The four Pirate Party parliamentarians who launched the action are Dirk Schatz and Nico Kern from North-Rhine Westphalia, parliamentarian Wolfgang Dudda of Germany's northern Schleswig-Holstein state, and Düsseldorf lawyer Udo Vetter.

Schatz said that they did not question whether tax evaders should be punished, but rather they were concerned about how the information was obtained.

"We suspect that Walter-Borjans and everyone assigned to the case has committed a crime," Schatz said.

Schatz argued that since the data on the CDs is protected by bank privacy laws, the information may have been obtained illegally. North-Rhine Westphalia's finance ministry, as the purchaser, could therefore be an accomplice to a crime, he argued.

Hypocrisy, replies NRW minister

Walter-Borjans, for his part, accused the four Pirate Party members of hypocrisy, saying they were contradicting their own professed values.

"It's remarkable that the partisans of transparency and opponents of intellectual property would become the protectors of Swiss bank secrets and the billions in illegal money invested there," Walter-Borjans said.

The public prosecutor in the regional capital, Düsseldorf, said that similar complaints had been submitted in the past and ultimately failed due to a lack of evidence.

Walter-Borjans told German ZDF public television last week that CD data purchases were necessary to expose otherwise anonymous tax evaders who were withholding hundreds of millions of euros in would-be revenues needed for public services.

Pirate Party divided

The Pirate Party's 20-member parliamentary group in North-Rhine Westphalia quickly distanced itself from the lawsuit. Christina Herlitschka, the party's regional vice chairwoman, criticized the four lawsuit filers for singling out the finance minister.

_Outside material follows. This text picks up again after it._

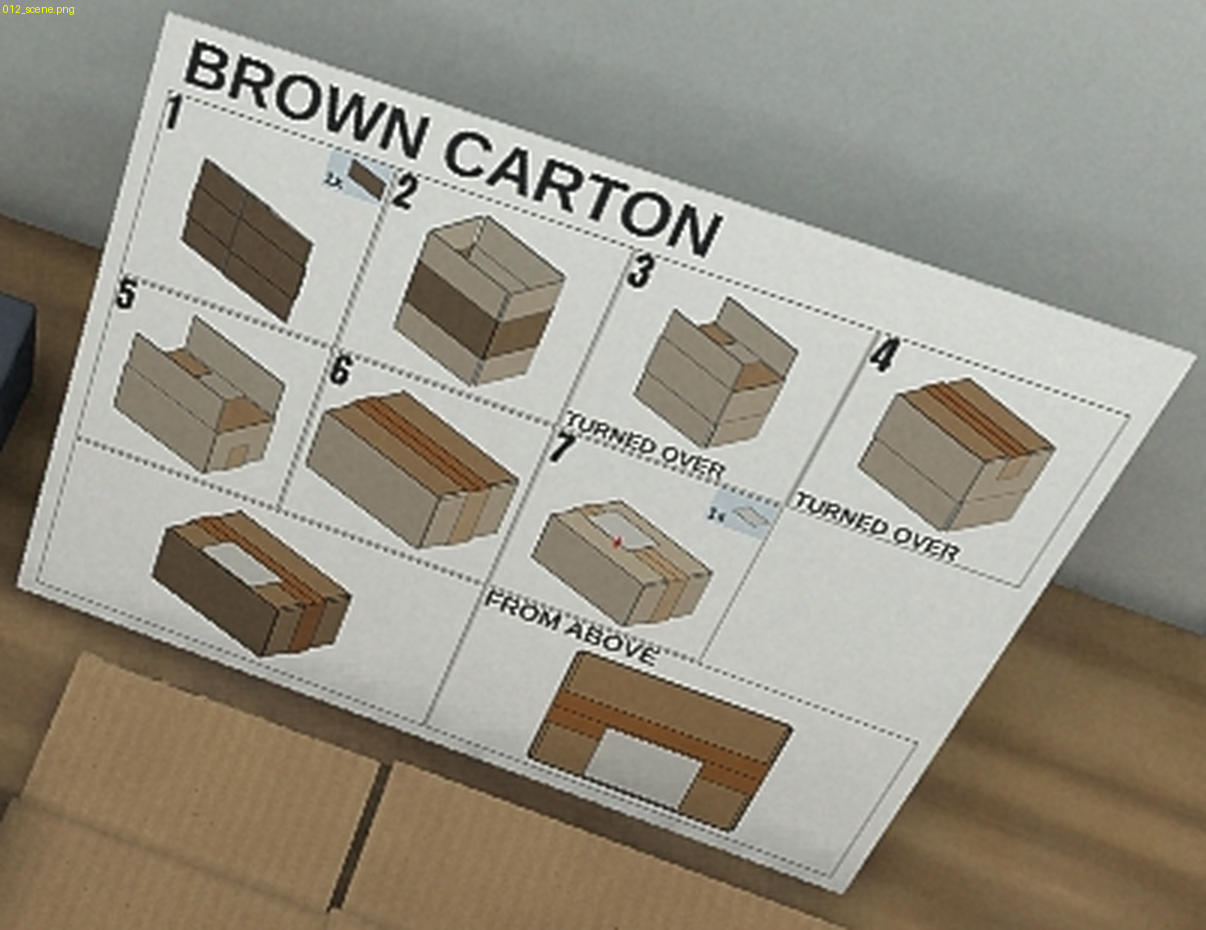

"We hold the approach of Mr. Kern and Mr. Schatz to be very unfortunate because the issue at hand is not about Norbert Walter-Borjans as a person, but instead is about his office and the associated powers and responsibilities," Herlitschka said.

"In addition, as a matter of political respect, the filers should have informed the finance minister of their motives before submitting the lawsuit," she added.

In the name of the law

Switzerland says the CD purchases undermine its bank privacy laws, while Germany says it is simply trying to enforce its tax laws.

The two neighbors came to an agreement in April, in which Germany could levy taxes on its citizens' assets in Switzerland if it stopped purchasing the CDs. But the agreement remains shaky due to subsequent reports that German authorities were trying to obtain additional CDs.